First, you're doing too much. Simplify.

class TestFormDefaults( TestCase ):
    fixtures = [ "some", "known", "database" ]
    def test_get_should_provide_defaults( self ):
        response= self.client.get( "url with form data already populated" )
        self.assert(...)

The above proves that the defaults populate the forms.

class TestPost( TestCase ):
    fixtures = [ "some", "known", "database" ]
    def test_field1_should_work( self ):
        # No need to GET URL, TestFormDefaults proved that it workd.
        form_data= { expected form content based on fixture and previous test }
        form_data['field1']= new value
        response= self.client.post( "url", form_data )
        self.assert()

Don't waste time doing a "get" for each "post". You can prove -- separately -- that the GET operations work. Once you have that proof, simply do the POSTs.

If you POSTS are highly session-specific and stateful, you can still do a GET, but don't bother parsing the response. You can prove (separately) that it has exactly the right fields.

To optimize your resting, consider this.

class TestPost( TestCase ):
    fixtures = [ "some", "known", "database" ]
    def test_many_changes_should_work( self ):
        changes = [
            ( 'field1', 'someValue', 'some expected response' ),
            ( 'field2', 'someValue' ),
            ...
        ]
        for field, value, expected in changes:
            self.client.get( "url" ) # doesn't matter what it responds, we've already proven that it works.
            form_data= { expected form content based on fixture and previous test }
            form_data[field]= value
            response self.client.post( "url", form_data )
            self.assertEquas( expected, who knows what )
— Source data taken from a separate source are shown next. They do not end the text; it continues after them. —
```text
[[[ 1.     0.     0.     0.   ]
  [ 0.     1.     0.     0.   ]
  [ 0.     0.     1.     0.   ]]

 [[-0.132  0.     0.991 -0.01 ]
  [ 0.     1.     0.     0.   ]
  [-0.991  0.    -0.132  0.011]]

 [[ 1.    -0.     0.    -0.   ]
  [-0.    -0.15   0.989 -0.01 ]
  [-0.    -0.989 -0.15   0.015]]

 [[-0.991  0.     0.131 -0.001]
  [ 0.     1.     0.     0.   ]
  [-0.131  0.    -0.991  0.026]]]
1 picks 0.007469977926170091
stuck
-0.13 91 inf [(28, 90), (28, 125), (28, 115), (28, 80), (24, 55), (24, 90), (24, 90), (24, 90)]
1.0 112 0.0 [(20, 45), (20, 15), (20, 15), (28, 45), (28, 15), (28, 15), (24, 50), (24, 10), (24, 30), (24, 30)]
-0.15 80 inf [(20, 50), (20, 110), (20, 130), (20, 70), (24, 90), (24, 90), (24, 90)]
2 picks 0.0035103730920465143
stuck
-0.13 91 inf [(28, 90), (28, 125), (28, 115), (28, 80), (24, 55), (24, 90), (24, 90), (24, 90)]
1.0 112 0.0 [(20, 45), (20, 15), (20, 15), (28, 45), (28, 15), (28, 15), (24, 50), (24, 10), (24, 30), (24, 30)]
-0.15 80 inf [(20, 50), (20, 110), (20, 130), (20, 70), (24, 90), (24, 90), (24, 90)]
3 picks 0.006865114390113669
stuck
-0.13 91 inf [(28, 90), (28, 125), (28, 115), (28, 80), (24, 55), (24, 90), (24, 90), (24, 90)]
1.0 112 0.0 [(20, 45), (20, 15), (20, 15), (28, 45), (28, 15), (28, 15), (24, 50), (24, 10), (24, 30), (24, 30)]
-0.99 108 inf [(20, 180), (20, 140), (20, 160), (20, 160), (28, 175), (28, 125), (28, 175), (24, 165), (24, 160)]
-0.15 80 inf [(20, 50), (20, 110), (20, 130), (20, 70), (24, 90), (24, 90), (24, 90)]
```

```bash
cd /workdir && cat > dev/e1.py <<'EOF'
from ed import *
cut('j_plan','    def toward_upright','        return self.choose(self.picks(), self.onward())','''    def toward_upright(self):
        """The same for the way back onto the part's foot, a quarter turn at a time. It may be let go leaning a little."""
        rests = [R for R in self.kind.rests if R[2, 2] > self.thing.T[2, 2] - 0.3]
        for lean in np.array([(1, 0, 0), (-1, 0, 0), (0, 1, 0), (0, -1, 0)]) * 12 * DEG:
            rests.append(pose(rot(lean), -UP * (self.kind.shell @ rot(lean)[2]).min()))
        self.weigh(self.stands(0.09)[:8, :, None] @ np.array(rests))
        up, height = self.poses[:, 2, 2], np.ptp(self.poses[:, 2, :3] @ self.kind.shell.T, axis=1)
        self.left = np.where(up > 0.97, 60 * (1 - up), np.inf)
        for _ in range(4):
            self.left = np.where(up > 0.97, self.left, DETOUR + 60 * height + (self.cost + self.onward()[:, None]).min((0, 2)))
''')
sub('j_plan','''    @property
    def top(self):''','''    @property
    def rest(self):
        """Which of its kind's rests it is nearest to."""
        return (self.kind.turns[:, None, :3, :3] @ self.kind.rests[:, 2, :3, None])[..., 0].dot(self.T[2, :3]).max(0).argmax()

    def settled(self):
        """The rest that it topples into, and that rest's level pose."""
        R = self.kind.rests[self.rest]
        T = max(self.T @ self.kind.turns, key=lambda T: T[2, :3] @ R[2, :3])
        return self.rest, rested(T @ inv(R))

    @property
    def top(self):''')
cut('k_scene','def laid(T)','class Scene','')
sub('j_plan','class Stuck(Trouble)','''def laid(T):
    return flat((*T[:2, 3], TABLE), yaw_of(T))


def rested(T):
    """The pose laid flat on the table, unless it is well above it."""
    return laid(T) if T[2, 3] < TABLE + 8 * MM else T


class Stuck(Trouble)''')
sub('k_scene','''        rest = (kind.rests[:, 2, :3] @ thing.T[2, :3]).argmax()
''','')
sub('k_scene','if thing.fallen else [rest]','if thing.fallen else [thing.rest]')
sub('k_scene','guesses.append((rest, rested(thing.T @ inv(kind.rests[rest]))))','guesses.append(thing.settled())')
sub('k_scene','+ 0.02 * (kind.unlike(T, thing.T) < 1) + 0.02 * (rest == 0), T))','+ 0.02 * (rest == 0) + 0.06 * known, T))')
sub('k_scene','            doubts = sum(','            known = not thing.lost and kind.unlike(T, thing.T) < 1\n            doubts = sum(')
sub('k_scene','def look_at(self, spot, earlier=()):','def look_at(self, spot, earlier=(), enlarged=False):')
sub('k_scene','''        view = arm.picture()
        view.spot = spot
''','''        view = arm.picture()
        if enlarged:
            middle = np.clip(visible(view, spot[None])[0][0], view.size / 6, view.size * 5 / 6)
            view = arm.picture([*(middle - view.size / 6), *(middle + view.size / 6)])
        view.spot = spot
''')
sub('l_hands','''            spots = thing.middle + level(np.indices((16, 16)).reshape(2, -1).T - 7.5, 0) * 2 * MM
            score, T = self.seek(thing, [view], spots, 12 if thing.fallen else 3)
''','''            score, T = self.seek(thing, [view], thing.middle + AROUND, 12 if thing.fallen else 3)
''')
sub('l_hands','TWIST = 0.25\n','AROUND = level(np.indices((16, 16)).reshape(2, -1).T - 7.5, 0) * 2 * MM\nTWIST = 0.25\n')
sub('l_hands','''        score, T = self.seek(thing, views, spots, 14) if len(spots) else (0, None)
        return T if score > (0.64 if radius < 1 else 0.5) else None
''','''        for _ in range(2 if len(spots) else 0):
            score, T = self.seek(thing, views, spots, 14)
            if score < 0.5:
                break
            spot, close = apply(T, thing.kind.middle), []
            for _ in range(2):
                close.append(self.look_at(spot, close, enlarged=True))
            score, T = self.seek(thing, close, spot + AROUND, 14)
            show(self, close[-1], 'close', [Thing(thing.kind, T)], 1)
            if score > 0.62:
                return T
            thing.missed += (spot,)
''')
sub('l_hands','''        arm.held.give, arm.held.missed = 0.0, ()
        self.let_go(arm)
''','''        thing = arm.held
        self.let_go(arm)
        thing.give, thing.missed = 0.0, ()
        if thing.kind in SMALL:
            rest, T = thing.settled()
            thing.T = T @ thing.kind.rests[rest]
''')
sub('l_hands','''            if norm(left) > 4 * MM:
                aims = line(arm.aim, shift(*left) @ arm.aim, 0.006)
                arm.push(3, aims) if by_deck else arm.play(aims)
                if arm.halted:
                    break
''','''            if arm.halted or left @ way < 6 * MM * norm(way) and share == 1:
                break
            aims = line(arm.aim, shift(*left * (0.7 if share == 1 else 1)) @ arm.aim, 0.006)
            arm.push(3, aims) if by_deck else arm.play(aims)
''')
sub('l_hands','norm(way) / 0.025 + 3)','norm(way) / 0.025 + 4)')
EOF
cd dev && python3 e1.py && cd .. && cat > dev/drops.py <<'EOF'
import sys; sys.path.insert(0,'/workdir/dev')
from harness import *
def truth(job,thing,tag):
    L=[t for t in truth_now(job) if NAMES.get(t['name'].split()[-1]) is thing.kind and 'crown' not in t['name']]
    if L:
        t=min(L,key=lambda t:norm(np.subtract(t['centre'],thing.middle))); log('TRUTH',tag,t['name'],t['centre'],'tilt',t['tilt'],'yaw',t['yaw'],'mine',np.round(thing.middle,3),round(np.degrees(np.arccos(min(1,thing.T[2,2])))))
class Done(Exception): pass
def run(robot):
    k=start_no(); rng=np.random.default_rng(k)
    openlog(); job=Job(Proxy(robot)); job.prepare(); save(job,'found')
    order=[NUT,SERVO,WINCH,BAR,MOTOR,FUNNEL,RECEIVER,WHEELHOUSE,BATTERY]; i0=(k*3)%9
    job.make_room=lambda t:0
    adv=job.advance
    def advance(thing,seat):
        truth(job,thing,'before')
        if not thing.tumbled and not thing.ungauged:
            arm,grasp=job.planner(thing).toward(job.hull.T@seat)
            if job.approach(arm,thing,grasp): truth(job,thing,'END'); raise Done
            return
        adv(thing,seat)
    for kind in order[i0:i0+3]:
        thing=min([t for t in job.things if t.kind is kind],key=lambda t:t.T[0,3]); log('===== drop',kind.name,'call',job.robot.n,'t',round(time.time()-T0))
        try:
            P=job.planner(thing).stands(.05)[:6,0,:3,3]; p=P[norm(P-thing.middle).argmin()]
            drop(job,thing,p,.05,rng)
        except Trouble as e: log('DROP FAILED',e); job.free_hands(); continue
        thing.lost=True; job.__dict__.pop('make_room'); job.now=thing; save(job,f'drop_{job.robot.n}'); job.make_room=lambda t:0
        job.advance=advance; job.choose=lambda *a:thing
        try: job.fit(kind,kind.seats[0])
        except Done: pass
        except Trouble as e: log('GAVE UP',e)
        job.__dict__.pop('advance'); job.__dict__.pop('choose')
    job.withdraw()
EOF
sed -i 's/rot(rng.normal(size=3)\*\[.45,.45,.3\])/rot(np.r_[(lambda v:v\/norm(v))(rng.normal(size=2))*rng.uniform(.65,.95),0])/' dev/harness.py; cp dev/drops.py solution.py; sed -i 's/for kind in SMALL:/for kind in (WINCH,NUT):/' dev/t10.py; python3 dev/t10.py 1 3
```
The above will obviously work, but it makes the number of tests appear small.

S.Lott
Upvoted because it's the most useful response so far. I'm basically doing your optimization now. GET is already in a separate test, but I'm using it here to replace line: "form_data={ expected form content based on fixture and previous test }", as I'm iterating through auto-generated fixtures and it saves the work of manually typing out the details.
Jeff Bauer
@Jeff Bauer: "it saves the work of manually typing out the details"? What? So does refactoring the default data into `setUp` or a superclass or a separate function. There are a million programming techniques to reduce redundancy, all of which can be used in unit testing. Why aren't you simply refactoring the tedious parts? I don't understand what's so hard about designing a test class that's somehow optimal.
S.Lott
+1  A: 

django-webtest is perfect for such tests:

from django_webtest import WebTest

class MyTestCase(WebTest):
    def test_my_view(self)
        form = self.app.get('/my-url/').form
        self.assertEqual(form['my_field_10'], 'initial value')
        form['field_25'] = 'foo'
        response = form.submit() # all form fields are submitted

In my opinion it is better than twill for django testing because it provides access to django internals so native django's response.context, response.templates, self.assertTemplateUsed and self.assertFormError API is supported.

On other hand it is better than native django test client because it has much more powerful and easy API.

I'm a bit biased ;) but I believe that django-webtest is now the best way to write django tests.